5 Most Important Web Content Management Principles

At the end of the March "Writing Right for the Web" conference with Academic Impressions we asked the people attending to select from a list of 25 web content management principles the 5 each person thought was most important. 

The survey was developed by the Customer Carewords partnership group and first administered in the fall of 2012. More than 1,000 responses were received from web professionals around the world. Visit SlideShare for a presentation on those results.

Without, as they say, further ado, here are the Top 5 principles from the 27 people from Canada and the U.S. who made selections, with my added comments for each:

"Ensure customers can quickly and easily complete top tasks."

  • This was also the top principle in our international survey. To see one university home page unlike anything you've seen before that is based on top task research, visit the University of Ottawa
  • For student recruitment, top tasks will vary throughout the recruitment cycle from first visit to orientation. One of the best examples of how to present top tasks quickly and clearly is at the admissions page for East Stroudsburg University.
  • Accepting the top task principle is daunting for some. It means a reduction or elimination of welcome messages from presidents and deans as well as "marketing speak" claims to a "dedication to academic excellence" or a commitment to be "a university on the move." Content like that too often just gets between visitors and top task completion.
"Keep content as concise and simple as possible."

  • Keep sentences and paragraphs short, as if you were writing a news article for a newspaper. If you feel the need to use a semi-colon you just might be writing a sentence that's going to be too long.
  • People need to be able to scan your content in 5 seconds or less when a page opens for the main points. Long blocks of dense text prevent this. Strive to keep paragraphs less than 5 lines long.
"Make sure everything has an owner who takes responsibility for ongoing  review and improvement."

  • This is a special challenge in organizations with content creators acting independently in departments across the enterprise. Too often people who have this responsibility do not have on-going access to a web editor for advice and assistance.

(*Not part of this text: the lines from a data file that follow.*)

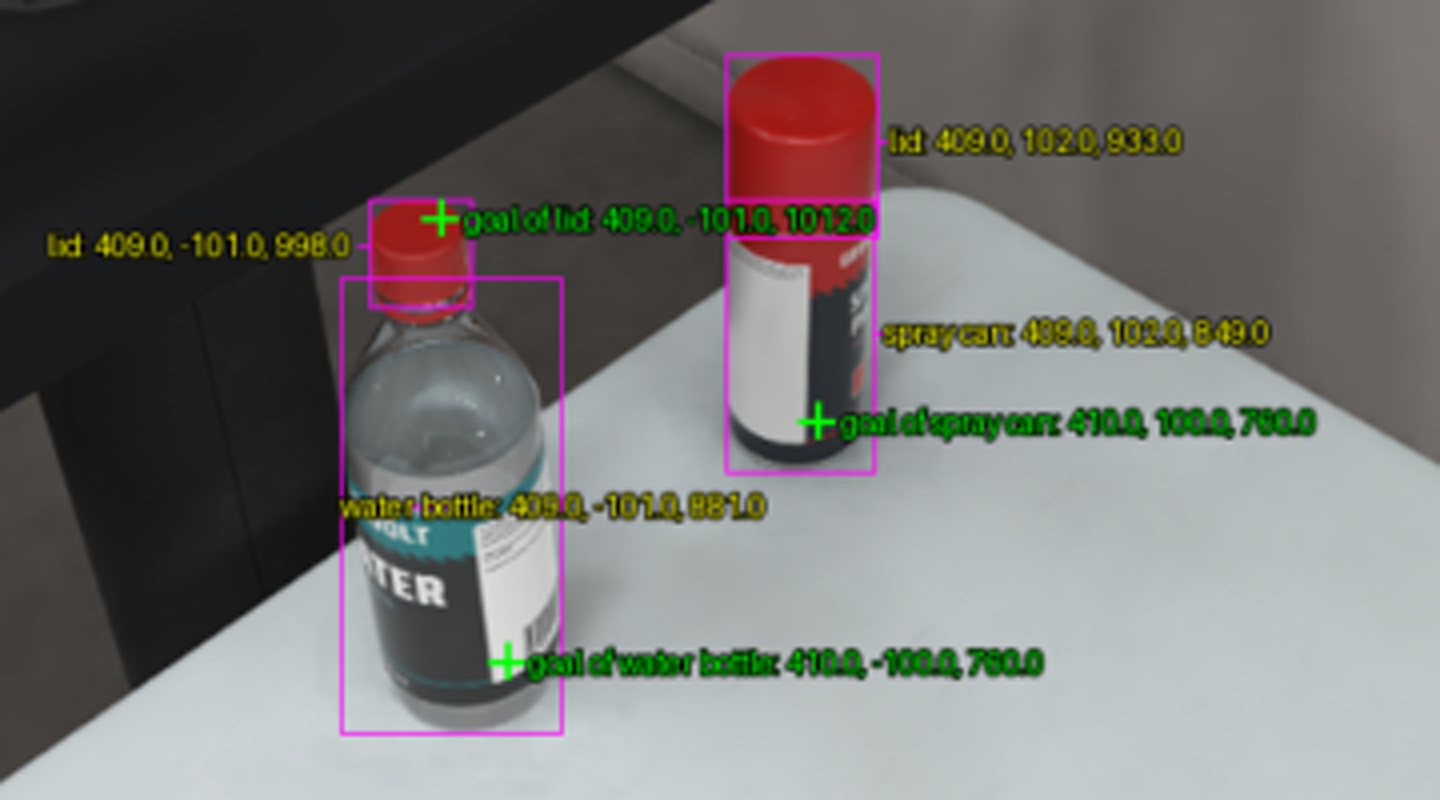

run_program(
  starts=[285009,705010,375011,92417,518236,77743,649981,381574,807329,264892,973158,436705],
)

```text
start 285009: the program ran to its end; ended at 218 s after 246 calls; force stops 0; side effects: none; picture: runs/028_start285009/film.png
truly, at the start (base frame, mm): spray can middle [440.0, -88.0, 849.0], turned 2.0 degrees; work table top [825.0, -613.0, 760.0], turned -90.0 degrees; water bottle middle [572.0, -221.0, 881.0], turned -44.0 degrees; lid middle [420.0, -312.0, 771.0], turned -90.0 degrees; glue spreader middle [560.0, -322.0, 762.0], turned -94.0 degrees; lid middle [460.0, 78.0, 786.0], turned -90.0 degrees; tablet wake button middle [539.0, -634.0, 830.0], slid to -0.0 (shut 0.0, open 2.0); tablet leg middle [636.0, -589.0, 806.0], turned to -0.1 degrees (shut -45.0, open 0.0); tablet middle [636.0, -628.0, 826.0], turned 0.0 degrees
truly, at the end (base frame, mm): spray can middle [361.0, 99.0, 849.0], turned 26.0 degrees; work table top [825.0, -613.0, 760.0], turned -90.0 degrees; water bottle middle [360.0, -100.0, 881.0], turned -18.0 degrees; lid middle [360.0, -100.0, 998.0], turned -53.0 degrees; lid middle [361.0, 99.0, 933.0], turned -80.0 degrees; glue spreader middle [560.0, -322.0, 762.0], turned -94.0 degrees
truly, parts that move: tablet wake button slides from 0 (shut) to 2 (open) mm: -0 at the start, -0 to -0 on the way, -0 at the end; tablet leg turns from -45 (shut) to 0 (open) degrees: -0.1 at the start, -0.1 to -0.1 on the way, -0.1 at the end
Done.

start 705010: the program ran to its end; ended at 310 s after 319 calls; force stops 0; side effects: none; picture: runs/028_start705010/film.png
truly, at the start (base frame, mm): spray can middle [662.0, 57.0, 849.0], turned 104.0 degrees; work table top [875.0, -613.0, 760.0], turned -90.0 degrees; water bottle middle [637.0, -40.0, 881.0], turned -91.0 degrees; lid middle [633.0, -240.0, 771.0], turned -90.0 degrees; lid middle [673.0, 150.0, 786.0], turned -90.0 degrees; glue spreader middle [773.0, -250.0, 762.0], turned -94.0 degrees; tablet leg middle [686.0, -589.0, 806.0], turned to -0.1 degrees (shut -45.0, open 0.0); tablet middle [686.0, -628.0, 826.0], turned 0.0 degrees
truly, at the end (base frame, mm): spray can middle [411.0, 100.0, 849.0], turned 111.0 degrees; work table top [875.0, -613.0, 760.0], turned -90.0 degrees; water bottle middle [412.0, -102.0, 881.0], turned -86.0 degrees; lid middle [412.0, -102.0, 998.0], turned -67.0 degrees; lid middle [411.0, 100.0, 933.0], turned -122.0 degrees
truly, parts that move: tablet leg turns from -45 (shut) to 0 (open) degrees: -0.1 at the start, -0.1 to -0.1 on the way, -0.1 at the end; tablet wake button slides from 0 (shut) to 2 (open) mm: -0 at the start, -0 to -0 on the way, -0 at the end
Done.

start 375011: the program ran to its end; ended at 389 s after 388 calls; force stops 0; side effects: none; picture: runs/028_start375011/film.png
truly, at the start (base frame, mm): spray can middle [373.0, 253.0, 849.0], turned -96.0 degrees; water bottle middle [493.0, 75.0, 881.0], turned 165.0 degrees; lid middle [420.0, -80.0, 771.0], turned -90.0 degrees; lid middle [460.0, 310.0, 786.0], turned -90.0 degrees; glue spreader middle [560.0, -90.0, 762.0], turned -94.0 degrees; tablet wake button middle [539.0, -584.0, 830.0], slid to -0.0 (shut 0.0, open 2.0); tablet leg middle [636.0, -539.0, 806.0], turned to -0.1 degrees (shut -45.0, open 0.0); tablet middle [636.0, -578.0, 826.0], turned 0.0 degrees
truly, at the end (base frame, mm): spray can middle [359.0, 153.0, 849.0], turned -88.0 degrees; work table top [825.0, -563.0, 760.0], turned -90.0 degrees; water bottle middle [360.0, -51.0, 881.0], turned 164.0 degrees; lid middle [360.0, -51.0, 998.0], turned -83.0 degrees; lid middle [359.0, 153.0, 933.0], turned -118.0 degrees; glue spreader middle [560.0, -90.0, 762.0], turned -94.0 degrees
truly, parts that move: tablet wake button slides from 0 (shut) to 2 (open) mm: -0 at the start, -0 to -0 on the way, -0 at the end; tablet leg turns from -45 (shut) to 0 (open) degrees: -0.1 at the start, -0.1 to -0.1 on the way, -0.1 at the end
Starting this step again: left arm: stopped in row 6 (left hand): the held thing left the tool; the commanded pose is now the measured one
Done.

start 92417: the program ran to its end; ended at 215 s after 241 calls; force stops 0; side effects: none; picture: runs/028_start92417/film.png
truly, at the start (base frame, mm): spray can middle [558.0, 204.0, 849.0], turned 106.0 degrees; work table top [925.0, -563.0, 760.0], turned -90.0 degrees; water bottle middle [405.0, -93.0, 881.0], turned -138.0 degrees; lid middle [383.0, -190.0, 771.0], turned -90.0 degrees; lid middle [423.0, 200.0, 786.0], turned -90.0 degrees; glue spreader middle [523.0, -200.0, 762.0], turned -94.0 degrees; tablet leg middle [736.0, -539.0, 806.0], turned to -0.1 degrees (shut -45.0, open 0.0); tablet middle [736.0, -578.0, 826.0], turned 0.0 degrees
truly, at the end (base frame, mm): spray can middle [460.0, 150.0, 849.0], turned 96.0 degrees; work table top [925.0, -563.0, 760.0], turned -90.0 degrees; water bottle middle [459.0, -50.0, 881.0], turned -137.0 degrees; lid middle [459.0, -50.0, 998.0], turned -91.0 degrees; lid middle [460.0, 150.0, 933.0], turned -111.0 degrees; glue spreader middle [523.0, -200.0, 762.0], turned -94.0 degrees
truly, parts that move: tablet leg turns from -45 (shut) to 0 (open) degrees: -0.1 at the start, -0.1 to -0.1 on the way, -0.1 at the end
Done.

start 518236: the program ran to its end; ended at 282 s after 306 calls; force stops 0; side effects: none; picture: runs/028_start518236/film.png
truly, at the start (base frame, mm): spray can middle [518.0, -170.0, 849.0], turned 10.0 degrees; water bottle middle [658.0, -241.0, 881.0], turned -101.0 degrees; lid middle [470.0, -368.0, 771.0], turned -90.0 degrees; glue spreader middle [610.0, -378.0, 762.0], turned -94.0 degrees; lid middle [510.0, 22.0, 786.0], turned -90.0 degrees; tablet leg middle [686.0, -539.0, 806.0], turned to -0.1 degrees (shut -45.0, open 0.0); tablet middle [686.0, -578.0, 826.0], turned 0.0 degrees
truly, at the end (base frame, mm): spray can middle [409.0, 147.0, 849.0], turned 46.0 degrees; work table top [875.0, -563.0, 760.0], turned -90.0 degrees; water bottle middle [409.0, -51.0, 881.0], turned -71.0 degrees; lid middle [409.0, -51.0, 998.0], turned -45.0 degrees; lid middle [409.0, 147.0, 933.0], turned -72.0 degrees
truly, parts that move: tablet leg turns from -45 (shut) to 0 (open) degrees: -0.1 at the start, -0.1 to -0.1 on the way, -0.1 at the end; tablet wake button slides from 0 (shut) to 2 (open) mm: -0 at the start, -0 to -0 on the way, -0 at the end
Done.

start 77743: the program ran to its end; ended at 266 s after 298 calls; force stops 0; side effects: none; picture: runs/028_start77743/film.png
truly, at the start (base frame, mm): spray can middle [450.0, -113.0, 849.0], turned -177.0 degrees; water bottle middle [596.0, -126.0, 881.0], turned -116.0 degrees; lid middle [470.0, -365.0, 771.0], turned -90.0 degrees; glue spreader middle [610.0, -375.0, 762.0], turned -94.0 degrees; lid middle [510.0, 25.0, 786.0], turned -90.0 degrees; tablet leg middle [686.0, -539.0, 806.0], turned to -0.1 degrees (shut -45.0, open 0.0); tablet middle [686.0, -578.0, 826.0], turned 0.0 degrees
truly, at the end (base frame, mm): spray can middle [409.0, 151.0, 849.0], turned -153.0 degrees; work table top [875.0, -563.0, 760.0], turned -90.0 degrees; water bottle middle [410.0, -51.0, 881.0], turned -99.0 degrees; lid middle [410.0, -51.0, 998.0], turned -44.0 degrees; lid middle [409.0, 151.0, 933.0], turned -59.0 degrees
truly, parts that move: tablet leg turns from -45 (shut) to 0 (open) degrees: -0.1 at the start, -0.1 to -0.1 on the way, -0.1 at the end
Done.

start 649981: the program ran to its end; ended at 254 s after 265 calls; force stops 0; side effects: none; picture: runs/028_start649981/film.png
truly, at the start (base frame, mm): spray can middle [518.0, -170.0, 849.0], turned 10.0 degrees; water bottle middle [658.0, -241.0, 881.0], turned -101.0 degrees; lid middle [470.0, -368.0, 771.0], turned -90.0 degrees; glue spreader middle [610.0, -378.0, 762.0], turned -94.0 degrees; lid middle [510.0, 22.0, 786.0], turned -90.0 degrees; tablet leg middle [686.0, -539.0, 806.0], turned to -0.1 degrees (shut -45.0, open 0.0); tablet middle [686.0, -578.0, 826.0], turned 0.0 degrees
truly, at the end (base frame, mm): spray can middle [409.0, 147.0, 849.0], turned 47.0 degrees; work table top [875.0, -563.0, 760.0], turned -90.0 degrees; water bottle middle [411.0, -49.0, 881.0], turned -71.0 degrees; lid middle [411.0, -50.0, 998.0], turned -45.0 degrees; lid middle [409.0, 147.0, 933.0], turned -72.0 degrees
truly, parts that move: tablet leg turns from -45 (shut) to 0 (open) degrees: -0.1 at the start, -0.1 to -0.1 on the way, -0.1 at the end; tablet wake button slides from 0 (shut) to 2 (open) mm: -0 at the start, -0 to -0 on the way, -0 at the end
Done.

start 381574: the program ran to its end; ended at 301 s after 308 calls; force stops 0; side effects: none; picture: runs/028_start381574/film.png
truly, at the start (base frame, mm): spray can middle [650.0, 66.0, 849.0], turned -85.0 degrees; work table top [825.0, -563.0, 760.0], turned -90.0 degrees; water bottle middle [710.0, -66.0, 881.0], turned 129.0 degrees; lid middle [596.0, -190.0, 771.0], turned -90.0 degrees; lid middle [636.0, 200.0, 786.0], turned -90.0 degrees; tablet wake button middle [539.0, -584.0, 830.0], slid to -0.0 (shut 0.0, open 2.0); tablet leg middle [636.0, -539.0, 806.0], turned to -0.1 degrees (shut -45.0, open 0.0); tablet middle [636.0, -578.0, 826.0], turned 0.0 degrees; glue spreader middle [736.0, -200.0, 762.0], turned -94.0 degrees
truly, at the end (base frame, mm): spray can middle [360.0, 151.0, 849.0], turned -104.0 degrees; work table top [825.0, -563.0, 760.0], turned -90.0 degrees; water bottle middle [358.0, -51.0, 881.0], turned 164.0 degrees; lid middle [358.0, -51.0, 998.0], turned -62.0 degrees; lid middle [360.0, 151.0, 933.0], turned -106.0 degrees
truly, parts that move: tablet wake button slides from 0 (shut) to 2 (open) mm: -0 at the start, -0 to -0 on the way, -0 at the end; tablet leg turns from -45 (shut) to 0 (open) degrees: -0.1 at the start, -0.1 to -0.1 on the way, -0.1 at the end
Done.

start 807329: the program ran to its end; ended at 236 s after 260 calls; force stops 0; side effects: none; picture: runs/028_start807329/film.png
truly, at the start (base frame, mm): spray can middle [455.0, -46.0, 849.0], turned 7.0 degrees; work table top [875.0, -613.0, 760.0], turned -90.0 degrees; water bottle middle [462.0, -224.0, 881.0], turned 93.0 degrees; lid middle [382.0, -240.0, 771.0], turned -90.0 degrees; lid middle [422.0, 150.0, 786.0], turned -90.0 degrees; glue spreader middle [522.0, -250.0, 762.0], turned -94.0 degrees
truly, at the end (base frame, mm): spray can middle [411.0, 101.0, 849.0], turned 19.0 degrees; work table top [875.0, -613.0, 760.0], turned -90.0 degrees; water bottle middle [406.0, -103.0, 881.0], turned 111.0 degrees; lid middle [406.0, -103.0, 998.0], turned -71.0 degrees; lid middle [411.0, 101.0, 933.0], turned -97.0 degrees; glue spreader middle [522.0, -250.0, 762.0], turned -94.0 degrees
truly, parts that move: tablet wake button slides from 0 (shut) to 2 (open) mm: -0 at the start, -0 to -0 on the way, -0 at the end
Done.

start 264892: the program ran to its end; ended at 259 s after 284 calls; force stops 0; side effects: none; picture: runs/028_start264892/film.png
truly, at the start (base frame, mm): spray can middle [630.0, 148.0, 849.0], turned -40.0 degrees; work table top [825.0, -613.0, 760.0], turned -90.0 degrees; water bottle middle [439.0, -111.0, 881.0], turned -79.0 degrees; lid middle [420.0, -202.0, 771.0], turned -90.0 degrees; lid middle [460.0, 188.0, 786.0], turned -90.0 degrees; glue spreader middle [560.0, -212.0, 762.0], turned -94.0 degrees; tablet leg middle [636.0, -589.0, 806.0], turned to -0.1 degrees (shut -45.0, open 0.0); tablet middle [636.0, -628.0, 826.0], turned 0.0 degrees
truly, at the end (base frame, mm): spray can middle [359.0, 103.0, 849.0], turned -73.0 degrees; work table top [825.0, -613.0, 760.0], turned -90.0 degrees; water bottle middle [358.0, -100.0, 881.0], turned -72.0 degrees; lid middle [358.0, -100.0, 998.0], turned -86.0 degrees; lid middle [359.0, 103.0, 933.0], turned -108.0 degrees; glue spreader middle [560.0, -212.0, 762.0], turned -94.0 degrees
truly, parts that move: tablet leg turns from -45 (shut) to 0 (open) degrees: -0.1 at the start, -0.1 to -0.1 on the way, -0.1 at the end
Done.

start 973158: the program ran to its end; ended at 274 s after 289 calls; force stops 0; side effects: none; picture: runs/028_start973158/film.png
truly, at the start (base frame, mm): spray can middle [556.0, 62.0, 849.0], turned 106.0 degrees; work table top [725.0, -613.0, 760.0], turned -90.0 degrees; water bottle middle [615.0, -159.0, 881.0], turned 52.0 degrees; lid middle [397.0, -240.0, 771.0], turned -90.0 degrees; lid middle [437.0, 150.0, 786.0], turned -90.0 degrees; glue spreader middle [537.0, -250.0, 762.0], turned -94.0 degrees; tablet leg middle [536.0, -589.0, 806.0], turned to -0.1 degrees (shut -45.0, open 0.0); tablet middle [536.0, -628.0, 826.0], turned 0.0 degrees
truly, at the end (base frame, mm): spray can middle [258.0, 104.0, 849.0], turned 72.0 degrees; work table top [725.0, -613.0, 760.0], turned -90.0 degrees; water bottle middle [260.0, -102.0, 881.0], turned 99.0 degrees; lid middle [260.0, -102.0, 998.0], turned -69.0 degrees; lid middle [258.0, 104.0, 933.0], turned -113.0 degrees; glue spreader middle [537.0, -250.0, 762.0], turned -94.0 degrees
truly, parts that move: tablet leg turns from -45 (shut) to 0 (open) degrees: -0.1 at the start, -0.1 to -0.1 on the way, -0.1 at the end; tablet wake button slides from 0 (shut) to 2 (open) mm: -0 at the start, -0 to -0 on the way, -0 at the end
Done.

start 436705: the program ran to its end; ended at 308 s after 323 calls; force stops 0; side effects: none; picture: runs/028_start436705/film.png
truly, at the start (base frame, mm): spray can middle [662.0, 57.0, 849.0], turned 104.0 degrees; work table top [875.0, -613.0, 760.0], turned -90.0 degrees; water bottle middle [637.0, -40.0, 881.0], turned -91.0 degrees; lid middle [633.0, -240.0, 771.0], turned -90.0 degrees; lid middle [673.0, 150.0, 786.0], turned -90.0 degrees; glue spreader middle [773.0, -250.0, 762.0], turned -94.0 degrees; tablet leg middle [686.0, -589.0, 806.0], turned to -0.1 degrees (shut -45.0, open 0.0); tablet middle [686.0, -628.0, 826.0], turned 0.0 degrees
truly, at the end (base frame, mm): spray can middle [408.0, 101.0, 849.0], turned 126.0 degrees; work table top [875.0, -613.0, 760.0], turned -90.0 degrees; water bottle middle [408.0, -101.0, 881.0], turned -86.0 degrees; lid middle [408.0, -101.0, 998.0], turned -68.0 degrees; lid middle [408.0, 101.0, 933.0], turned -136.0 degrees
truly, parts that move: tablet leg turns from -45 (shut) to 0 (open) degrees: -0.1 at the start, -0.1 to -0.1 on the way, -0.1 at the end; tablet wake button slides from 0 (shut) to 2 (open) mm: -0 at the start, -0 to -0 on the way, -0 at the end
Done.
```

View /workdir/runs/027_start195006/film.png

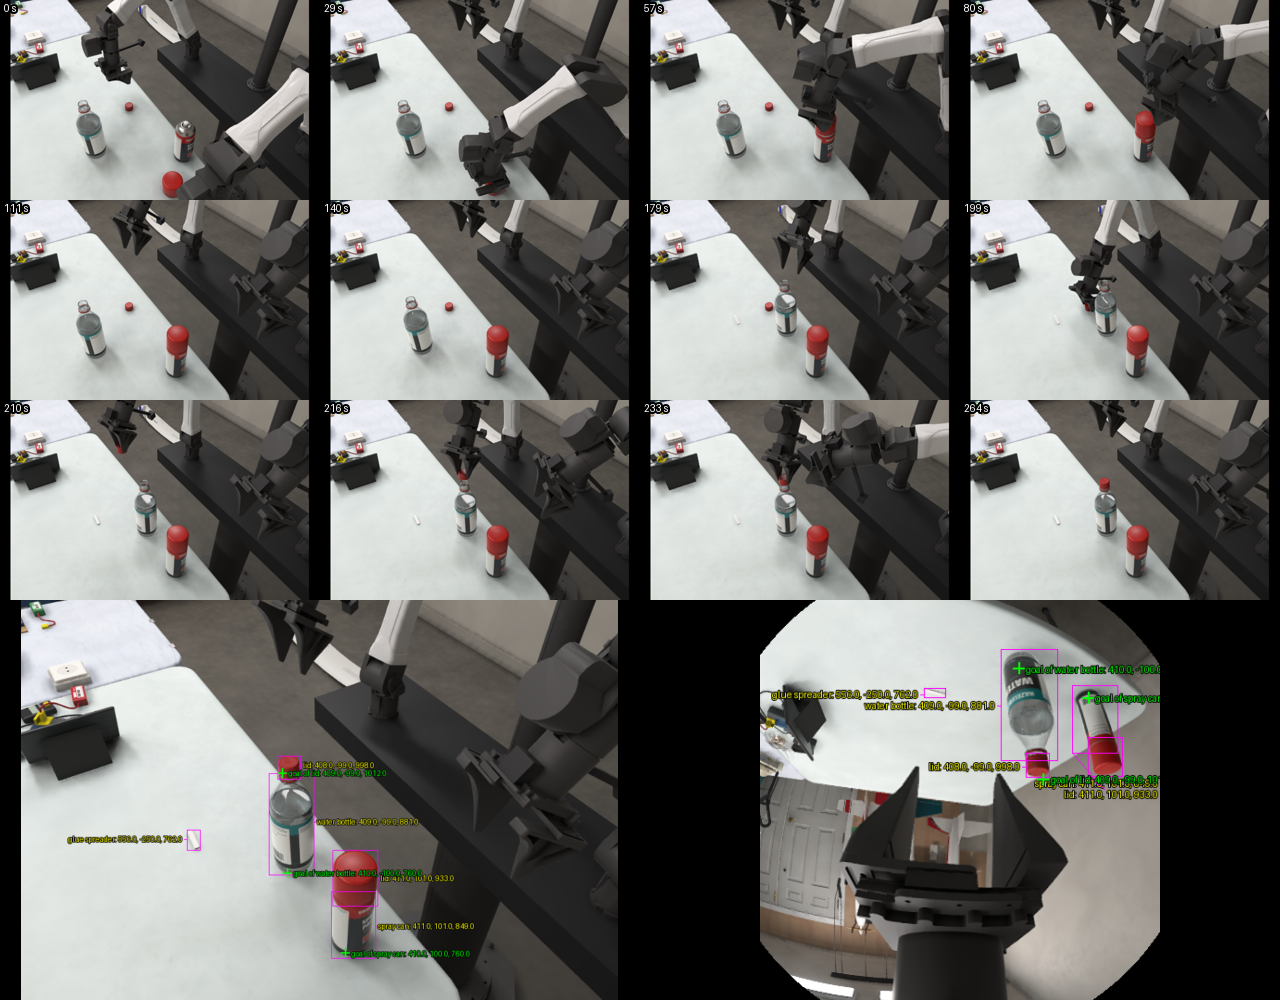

And too often people who lead departments don't give those assigned web content responsibility the time to actually do the work.
  • At a minimum, make sure content creators in a decentralized system have a monthly opportunity to meet to present challenges and review solutions found by others.
"Make decisions based on evidence and facts, not opinions."

  • "Evidence and facts" can be elusive and are often challenged when "facts" clash with personal "opinion" on what content should be highlighted on a web page.
  • You need research on "top tasks." You can hire someone in the Customer Carewords partnership to do it for you. We'll be happy to do that. But you can also learn much on your own. Start by reviewing the "How To" guide from the Government Services Agency in the U.S.
  • Analytics can help. Do presidents and deans know how many people visit their welcome messages? And how many visitors actually stay long enough to read them?
"Fast and easy content review and removal process."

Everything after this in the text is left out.